05:06In equities, really? Yes. Okay. Well, what about you? I mean,
05:10we had one of your colleagues on earlier, or maybe it was last week, with regards to the
05:14launch of Innovator ETFs here. I mean, how are you structuring products right now for this outlook
05:21that you have for 2026? Yeah. So, well, first off, we're really excited to welcome them to the
05:26Goldman Sachs family. And in particular, within my business, I manage the model portfolios,
05:32which give advisors access to our holistic investment content and thinking. And one of the
05:38important tools to the toolkit is outcome-oriented solutions. And so you can use things like the
05:45Innovator ETFs in our model portfolio business, you know, to protect on the downside, to have more
05:50income in the portfolio. And so it just, from our perspective, it's, you know, a tremendous thing
05:55to be able to offer to our clients. Yeah. And I should point out, we had your colleague on Monday.
05:58Right. These days sort of get so jumbled. I knew it was recently. It's okay. Don't worry. I'll tell
06:02Brian. Thank you. I love him. Anyway, and just before I let you go, I'd be remiss in not asking
06:07you about what's going on with the Fed and rates. I know next week, pretty much a lock,
06:11at least the market thinks it's a lock. We're going to get 25 basis point cut.
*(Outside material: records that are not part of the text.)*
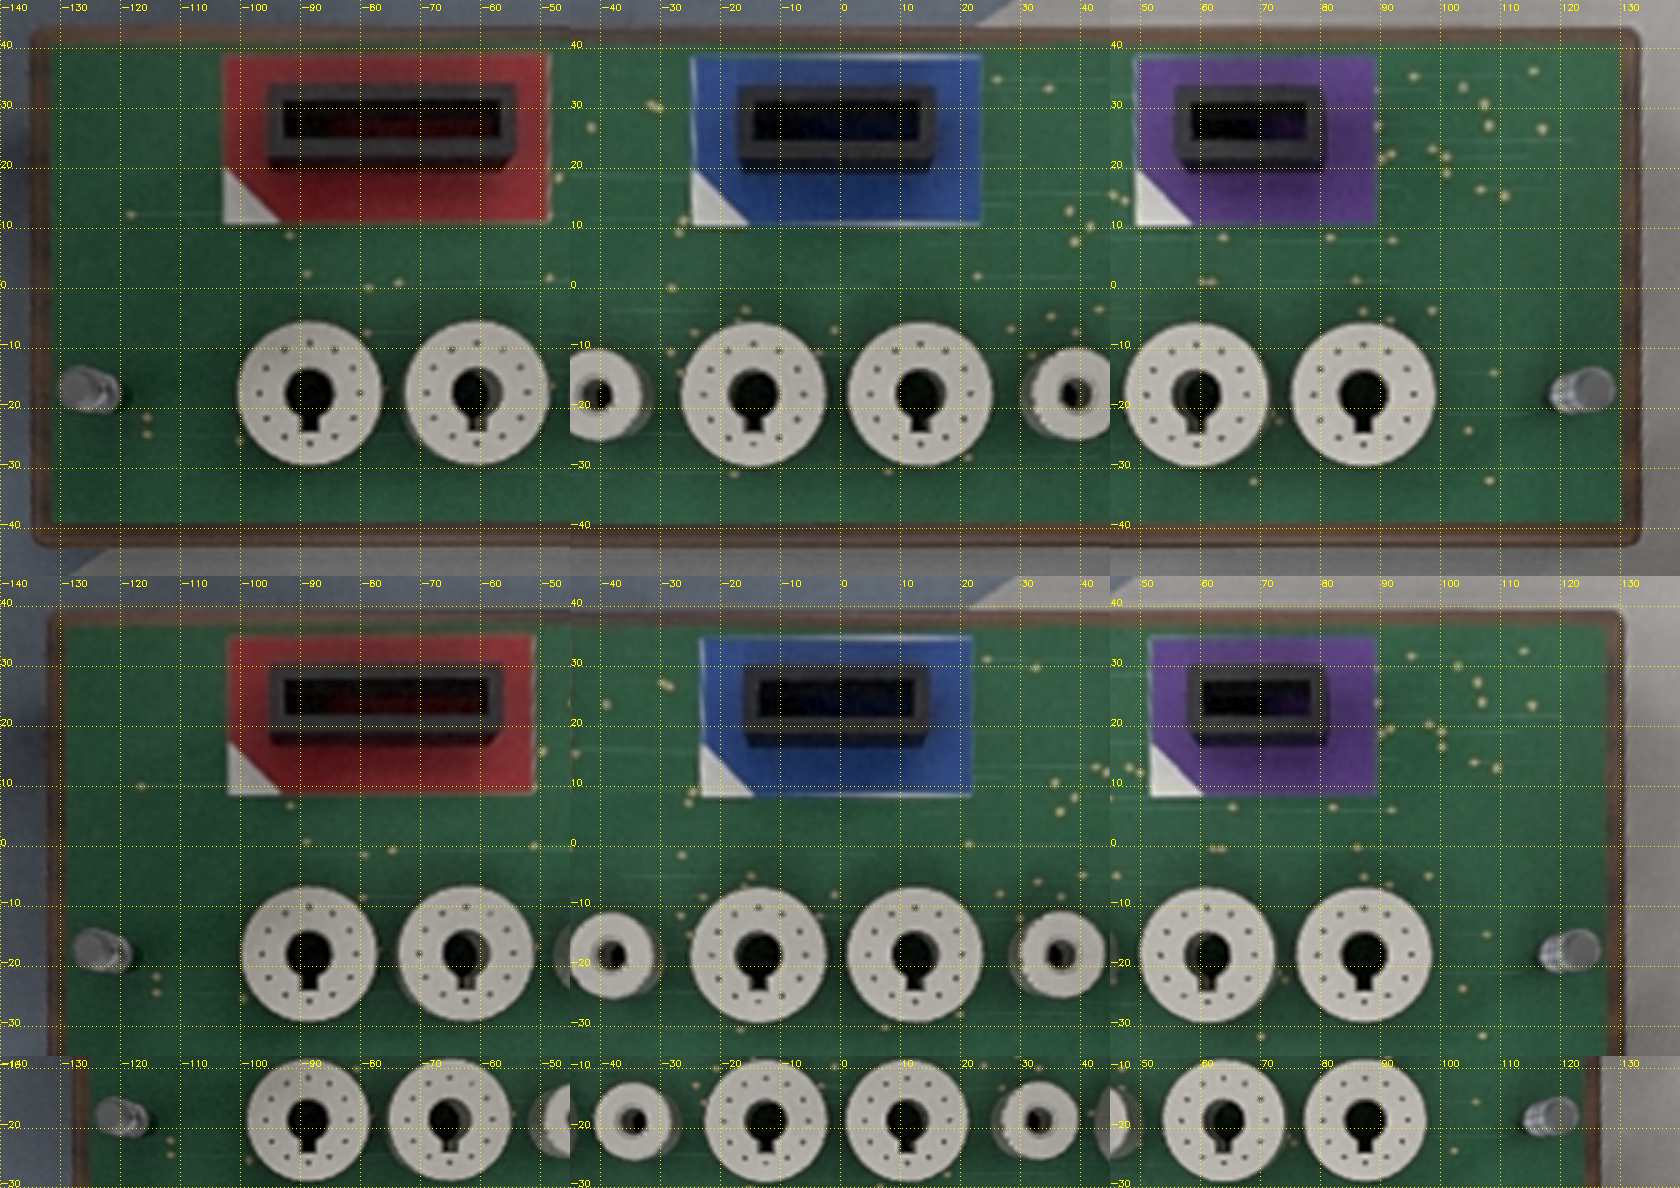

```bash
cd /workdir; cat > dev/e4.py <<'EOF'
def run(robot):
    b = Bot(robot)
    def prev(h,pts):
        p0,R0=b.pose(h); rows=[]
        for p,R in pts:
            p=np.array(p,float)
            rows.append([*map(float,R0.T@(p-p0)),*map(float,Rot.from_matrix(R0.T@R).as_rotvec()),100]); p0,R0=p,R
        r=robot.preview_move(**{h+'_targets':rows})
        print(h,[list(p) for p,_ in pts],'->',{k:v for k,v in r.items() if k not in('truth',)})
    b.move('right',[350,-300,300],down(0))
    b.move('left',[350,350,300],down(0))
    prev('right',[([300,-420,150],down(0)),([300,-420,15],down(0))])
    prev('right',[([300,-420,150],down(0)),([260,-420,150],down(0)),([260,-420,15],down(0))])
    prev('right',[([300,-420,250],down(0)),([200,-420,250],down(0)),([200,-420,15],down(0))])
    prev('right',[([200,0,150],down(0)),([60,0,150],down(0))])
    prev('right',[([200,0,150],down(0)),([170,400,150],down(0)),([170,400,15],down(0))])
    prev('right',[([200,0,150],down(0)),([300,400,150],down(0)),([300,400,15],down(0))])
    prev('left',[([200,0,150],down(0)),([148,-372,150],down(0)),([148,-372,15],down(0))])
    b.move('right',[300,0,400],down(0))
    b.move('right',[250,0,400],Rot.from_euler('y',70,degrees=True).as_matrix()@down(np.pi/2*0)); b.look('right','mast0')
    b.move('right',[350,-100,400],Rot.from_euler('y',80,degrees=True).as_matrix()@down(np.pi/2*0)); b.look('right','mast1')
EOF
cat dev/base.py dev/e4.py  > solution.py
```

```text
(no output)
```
But what's the
06:15trajectory beyond that? Are you in this camp that we are in a prolonged rate cutting cycle?
06:20No. In fact, we only see maybe two at best, and in fact, might be dispersed throughout the year
06:25or next year, depending on what the information looks like. We're in a higher inflation regime.
06:30You know, we expect the terminal rate to be around three, three and a half. That doesn't give you a
06:34lot of room. And if you're operating from the Fed's perspective, they have a lot more tools in their
06:40toolkit to address slower growth, less so to address sticky inflation. And so they're, you know,
06:47they obviously have been, in terms of communication, a bit more discerning in terms of
06:51how much more dovish they're going to be from here.